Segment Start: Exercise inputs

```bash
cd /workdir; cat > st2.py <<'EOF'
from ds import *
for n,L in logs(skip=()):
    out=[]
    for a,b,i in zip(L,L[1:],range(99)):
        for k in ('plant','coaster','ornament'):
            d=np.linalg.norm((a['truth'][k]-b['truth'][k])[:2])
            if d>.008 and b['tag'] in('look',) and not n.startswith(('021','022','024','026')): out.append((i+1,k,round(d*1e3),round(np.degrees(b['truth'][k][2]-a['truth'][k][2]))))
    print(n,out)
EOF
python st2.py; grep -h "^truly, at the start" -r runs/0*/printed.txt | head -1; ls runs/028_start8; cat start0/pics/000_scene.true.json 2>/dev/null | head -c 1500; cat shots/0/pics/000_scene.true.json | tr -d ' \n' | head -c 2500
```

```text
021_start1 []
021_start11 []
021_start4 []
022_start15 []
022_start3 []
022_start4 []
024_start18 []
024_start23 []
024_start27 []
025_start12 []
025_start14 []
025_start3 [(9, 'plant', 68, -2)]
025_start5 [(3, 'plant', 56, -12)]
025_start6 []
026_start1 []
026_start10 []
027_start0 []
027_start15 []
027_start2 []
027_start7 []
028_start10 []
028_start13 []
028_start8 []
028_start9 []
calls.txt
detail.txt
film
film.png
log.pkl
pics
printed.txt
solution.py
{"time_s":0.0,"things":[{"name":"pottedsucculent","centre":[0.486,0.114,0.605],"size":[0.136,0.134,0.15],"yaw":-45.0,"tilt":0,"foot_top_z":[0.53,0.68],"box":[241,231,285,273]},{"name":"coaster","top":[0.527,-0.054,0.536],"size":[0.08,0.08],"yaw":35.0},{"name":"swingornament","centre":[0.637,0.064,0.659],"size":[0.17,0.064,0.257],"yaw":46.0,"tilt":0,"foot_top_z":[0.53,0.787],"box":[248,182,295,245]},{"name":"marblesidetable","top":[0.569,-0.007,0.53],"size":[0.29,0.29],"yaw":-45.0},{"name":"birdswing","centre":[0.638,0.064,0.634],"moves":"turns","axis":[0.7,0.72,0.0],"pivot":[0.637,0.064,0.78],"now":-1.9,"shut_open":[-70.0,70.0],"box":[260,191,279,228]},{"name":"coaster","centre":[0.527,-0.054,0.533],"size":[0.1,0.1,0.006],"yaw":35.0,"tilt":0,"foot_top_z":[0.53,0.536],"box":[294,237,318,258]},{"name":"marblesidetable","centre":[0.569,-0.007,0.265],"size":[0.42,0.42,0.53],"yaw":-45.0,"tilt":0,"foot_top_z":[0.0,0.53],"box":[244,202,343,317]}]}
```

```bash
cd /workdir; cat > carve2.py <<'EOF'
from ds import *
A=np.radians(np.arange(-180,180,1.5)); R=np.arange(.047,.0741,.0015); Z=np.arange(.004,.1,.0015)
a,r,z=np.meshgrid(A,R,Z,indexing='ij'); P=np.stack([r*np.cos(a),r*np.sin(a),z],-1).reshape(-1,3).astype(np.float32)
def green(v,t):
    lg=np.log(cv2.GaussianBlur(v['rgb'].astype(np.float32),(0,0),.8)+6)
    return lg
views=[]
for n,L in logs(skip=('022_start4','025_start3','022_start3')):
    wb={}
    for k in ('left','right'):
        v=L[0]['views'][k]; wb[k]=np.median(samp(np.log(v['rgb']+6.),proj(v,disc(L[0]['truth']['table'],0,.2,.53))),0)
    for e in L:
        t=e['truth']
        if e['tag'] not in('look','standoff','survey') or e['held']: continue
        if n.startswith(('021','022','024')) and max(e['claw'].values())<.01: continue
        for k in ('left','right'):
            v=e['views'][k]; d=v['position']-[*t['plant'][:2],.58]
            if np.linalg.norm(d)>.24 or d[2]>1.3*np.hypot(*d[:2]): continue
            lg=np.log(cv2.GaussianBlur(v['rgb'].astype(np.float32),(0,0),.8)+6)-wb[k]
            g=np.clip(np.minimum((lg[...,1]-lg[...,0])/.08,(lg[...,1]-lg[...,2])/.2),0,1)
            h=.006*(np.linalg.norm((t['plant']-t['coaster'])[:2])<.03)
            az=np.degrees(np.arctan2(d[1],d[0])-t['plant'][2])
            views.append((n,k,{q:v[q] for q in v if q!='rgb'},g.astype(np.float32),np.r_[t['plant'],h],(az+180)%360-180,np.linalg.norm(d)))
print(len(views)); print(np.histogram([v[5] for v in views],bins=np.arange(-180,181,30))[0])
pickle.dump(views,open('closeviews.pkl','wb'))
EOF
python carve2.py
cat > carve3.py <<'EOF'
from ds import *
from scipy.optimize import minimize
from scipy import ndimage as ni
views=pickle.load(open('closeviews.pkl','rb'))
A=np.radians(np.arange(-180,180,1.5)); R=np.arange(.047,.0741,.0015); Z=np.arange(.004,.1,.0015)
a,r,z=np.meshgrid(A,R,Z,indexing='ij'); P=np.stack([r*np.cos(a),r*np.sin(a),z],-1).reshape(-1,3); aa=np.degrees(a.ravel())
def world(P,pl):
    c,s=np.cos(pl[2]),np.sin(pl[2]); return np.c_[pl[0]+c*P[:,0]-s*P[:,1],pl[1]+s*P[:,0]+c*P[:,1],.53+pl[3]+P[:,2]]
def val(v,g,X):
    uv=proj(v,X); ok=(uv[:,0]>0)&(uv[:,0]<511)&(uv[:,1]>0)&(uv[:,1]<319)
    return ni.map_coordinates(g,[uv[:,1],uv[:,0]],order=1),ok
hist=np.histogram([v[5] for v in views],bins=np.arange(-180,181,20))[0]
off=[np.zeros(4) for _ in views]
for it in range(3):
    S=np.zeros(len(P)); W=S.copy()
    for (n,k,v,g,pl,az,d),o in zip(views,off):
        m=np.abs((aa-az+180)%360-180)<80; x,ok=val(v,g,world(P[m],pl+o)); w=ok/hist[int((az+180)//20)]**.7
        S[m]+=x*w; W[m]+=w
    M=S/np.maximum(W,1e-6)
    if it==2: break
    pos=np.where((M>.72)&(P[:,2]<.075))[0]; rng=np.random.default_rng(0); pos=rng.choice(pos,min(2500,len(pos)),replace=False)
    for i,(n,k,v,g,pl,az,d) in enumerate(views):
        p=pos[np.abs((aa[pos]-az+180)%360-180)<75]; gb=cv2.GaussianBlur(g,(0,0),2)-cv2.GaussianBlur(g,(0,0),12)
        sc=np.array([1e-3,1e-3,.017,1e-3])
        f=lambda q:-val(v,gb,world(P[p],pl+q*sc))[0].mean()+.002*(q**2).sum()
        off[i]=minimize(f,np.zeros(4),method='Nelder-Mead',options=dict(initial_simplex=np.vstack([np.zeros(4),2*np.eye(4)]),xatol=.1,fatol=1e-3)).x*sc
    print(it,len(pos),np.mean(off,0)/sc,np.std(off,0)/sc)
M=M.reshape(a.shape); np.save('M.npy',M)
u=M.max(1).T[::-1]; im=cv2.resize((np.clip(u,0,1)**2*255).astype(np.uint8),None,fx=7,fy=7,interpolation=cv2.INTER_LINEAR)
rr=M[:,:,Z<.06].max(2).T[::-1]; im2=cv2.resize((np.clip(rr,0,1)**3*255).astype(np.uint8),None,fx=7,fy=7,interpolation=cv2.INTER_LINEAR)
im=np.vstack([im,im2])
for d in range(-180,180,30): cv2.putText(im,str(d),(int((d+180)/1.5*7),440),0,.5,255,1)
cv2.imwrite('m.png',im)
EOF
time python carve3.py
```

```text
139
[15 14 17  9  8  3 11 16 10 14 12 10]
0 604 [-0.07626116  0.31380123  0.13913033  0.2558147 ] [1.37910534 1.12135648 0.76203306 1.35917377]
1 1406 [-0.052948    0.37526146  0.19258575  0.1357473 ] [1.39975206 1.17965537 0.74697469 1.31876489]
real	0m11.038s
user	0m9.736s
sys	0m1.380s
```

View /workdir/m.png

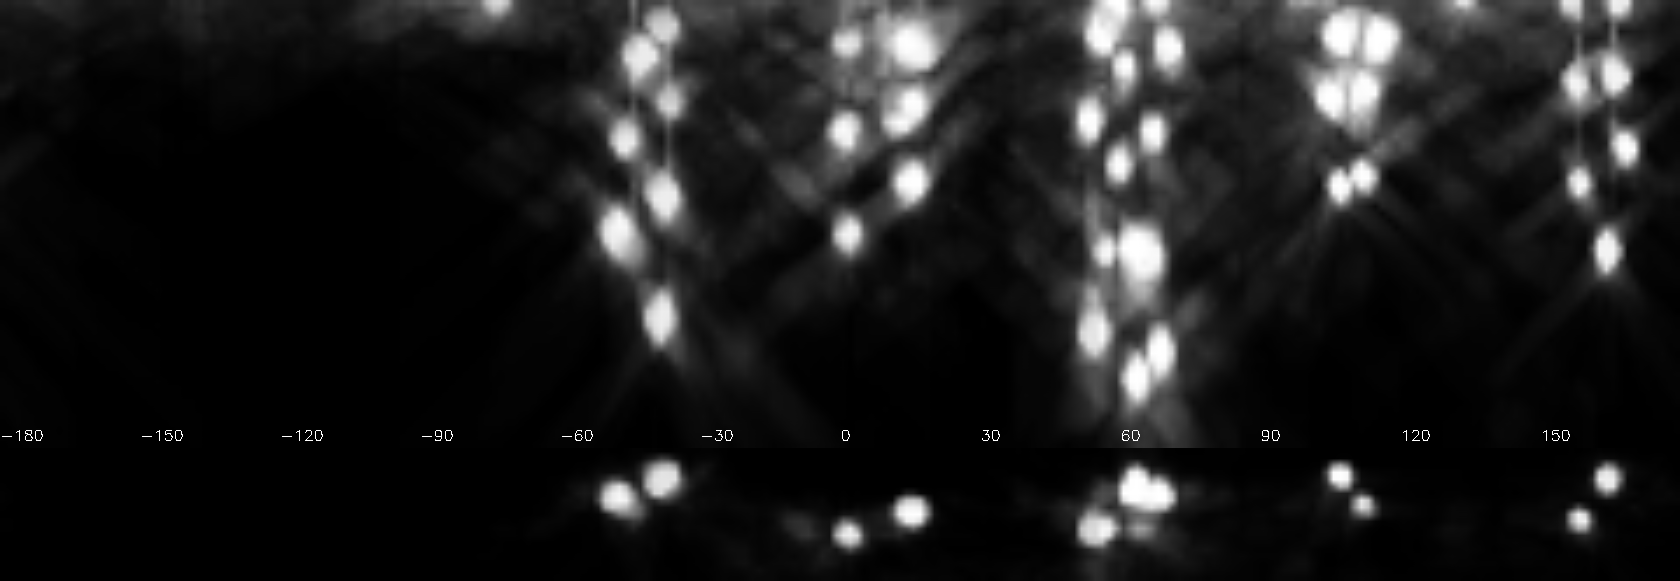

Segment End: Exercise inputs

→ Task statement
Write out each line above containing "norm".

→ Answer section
            d=np.linalg.norm((a['truth'][k]-b['truth'][k])[:2])
            if np.linalg.norm(d)>.24 or d[2]>1.3*np.hypot(*d[:2]): continue
            h=.006*(np.linalg.norm((t['plant']-t['coaster'])[:2])<.03)
            views.append((n,k,{q:v[q] for q in v if q!='rgb'},g.astype(np.float32),np.r_[t['plant'],h],(az+180)%360-180,np.linalg.norm(d)))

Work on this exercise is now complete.